CFA-InstituteKUWAIT: CFA Institute, the global association of investment professionals, has launched the results of its first CFA Institute GCC Societies Survey, based on feedback from more than 200 GCC-based CFA charterholders and members from Bahrain, Kuwait, and the United Arab Emirates. The survey highlights economic, investment and employment trends and challenges in the GCC region.

Elaborating on these findings, Rafik Hafez, President of CFA Society Kuwait, stated:

"The CFA Institute GCC Societies Survey provides useful insights into the opinions and expectations of some of the most senior finance and investment professionals working in the GCC region. The economic outlook for 2016 seems uncertain, with the vast majority of respondents (81 percent) expect low oil prices to impact the GCC economy.

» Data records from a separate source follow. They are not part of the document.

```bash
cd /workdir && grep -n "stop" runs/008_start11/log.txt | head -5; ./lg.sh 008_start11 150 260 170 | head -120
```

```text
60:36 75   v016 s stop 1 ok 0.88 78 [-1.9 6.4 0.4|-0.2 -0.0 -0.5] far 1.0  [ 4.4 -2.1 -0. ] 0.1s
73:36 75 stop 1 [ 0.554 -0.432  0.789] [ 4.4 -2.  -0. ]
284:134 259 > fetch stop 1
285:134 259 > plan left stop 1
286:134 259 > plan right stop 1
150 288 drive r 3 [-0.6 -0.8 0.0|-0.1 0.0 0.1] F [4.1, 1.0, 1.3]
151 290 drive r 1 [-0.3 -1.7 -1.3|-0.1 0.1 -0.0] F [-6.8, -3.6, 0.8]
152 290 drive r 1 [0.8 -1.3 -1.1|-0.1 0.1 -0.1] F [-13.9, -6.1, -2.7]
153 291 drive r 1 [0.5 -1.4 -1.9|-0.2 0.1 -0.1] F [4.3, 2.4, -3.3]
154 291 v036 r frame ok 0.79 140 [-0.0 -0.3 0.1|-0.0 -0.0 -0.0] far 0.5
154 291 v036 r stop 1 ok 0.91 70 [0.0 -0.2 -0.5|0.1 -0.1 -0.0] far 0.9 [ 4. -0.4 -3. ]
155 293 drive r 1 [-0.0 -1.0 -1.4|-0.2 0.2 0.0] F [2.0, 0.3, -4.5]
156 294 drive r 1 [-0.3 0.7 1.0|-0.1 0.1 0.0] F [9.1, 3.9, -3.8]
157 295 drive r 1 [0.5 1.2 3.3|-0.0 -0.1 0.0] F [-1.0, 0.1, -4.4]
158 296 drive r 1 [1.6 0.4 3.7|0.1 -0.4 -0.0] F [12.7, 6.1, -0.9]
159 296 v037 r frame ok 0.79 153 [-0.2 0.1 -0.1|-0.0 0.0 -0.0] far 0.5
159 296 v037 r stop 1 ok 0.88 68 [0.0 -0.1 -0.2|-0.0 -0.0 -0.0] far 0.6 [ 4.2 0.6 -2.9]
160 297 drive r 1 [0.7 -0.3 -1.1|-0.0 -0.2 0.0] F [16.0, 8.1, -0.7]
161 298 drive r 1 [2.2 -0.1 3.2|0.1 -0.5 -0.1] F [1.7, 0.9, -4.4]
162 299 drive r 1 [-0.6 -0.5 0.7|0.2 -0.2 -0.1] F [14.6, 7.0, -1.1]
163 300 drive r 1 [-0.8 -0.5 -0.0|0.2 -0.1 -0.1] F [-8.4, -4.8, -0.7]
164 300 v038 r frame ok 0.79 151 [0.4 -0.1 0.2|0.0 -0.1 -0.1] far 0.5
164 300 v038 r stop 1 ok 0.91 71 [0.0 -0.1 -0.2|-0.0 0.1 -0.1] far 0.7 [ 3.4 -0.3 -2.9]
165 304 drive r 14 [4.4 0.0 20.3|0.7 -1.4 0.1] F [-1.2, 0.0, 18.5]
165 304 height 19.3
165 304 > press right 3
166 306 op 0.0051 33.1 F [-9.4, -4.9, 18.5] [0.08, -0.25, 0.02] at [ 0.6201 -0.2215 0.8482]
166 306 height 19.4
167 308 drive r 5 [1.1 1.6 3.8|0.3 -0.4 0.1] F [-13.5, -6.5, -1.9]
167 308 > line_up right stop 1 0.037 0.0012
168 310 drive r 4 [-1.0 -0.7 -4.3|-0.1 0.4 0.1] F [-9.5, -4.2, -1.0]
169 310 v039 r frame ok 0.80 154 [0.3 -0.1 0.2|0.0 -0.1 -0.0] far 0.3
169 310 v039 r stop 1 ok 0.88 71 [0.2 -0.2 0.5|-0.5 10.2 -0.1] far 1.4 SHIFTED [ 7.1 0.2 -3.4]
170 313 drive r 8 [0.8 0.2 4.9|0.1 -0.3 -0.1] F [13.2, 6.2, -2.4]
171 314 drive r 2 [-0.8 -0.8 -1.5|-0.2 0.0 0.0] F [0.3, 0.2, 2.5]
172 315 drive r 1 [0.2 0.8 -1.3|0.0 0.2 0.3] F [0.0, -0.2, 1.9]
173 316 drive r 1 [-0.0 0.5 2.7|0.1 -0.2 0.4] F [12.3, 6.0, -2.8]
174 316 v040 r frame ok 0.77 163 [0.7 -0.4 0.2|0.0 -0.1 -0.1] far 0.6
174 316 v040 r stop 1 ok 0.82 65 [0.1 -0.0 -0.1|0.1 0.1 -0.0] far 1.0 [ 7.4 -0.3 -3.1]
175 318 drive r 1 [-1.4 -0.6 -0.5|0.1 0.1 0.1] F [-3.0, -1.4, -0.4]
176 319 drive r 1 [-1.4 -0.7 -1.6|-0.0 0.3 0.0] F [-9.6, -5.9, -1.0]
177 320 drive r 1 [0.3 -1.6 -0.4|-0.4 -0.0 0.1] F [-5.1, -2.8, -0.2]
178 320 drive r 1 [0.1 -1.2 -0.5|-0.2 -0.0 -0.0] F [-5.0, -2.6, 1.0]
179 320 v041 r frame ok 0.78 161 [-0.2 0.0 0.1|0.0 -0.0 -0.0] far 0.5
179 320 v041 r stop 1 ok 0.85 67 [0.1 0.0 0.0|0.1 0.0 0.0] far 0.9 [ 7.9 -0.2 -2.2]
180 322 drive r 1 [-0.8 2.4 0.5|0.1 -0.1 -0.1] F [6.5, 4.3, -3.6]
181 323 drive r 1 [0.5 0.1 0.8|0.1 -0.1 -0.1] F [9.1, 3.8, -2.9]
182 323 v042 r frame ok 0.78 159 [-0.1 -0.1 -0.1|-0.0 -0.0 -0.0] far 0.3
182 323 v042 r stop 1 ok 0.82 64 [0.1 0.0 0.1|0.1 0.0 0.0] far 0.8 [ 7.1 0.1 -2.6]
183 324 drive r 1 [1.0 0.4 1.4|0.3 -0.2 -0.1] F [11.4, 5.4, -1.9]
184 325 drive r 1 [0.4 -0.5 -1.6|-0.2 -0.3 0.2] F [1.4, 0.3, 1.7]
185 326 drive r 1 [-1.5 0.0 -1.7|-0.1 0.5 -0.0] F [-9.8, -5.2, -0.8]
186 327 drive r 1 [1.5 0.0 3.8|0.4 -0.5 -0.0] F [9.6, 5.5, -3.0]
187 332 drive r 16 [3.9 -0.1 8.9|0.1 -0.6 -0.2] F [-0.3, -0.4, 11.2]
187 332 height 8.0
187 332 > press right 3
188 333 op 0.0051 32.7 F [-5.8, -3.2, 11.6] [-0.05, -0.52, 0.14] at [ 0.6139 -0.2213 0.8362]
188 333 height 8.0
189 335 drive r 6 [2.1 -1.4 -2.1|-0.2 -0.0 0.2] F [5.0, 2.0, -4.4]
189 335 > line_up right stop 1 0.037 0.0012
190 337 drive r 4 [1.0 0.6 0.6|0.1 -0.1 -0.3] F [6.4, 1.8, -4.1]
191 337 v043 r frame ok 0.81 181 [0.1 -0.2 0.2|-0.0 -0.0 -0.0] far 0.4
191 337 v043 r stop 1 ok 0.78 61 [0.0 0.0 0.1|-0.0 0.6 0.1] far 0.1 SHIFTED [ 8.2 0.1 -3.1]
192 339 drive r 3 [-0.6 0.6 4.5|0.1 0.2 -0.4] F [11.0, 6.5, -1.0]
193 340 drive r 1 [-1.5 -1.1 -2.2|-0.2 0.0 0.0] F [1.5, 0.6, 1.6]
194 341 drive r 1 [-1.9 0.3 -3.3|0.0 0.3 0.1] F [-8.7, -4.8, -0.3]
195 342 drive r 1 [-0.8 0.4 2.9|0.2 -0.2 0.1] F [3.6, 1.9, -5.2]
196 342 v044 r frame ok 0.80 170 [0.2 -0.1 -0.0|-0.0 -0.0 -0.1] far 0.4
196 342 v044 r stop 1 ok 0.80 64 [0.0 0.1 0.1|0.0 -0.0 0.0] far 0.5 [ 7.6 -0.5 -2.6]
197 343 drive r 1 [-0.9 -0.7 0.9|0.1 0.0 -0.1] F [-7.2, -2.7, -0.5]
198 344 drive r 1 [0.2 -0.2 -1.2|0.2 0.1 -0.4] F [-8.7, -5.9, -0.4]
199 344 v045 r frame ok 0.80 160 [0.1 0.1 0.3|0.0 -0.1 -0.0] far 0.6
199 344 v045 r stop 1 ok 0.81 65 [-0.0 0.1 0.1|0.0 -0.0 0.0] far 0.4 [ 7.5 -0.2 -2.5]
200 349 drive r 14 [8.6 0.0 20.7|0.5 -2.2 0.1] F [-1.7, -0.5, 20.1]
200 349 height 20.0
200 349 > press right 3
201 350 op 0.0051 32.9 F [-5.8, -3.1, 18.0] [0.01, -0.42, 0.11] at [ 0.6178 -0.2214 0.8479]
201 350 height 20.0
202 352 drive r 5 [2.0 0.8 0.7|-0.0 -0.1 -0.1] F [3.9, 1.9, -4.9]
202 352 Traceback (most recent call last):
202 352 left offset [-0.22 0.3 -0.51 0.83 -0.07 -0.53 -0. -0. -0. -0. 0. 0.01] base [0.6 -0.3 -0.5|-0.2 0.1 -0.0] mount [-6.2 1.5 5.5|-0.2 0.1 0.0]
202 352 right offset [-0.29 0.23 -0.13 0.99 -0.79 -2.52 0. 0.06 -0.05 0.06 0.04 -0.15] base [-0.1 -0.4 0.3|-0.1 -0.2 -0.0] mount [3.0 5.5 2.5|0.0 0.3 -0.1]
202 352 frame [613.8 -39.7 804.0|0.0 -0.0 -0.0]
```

Despite this uncertainty, the possibility of the introduction of Value-Added Tax (VAT), and human resources are dominant themes.

Views on employment opportunities for finance professionals in the GCC market are fragmented. While 41 percent of respondents expect employment opportunities to decrease, 37 percent of respondents expect opportunities to remain the same. As the economy's potential cools, the majority of respondents express concern about the increased cost of conducting business with the possible introduction of VAT, as well as companies' ability to attract, retain, and maintain the cost of quality talent."

Five key findings from the survey include:

1. The majority of respondents (61 percent) believe that the possible introduction of a Value-Added Tax (VAT) to GCC countries will increase the cost of doing business and compliance for firms. This will discourage foreign direct investment (FDI), according to 17 percent of respondents.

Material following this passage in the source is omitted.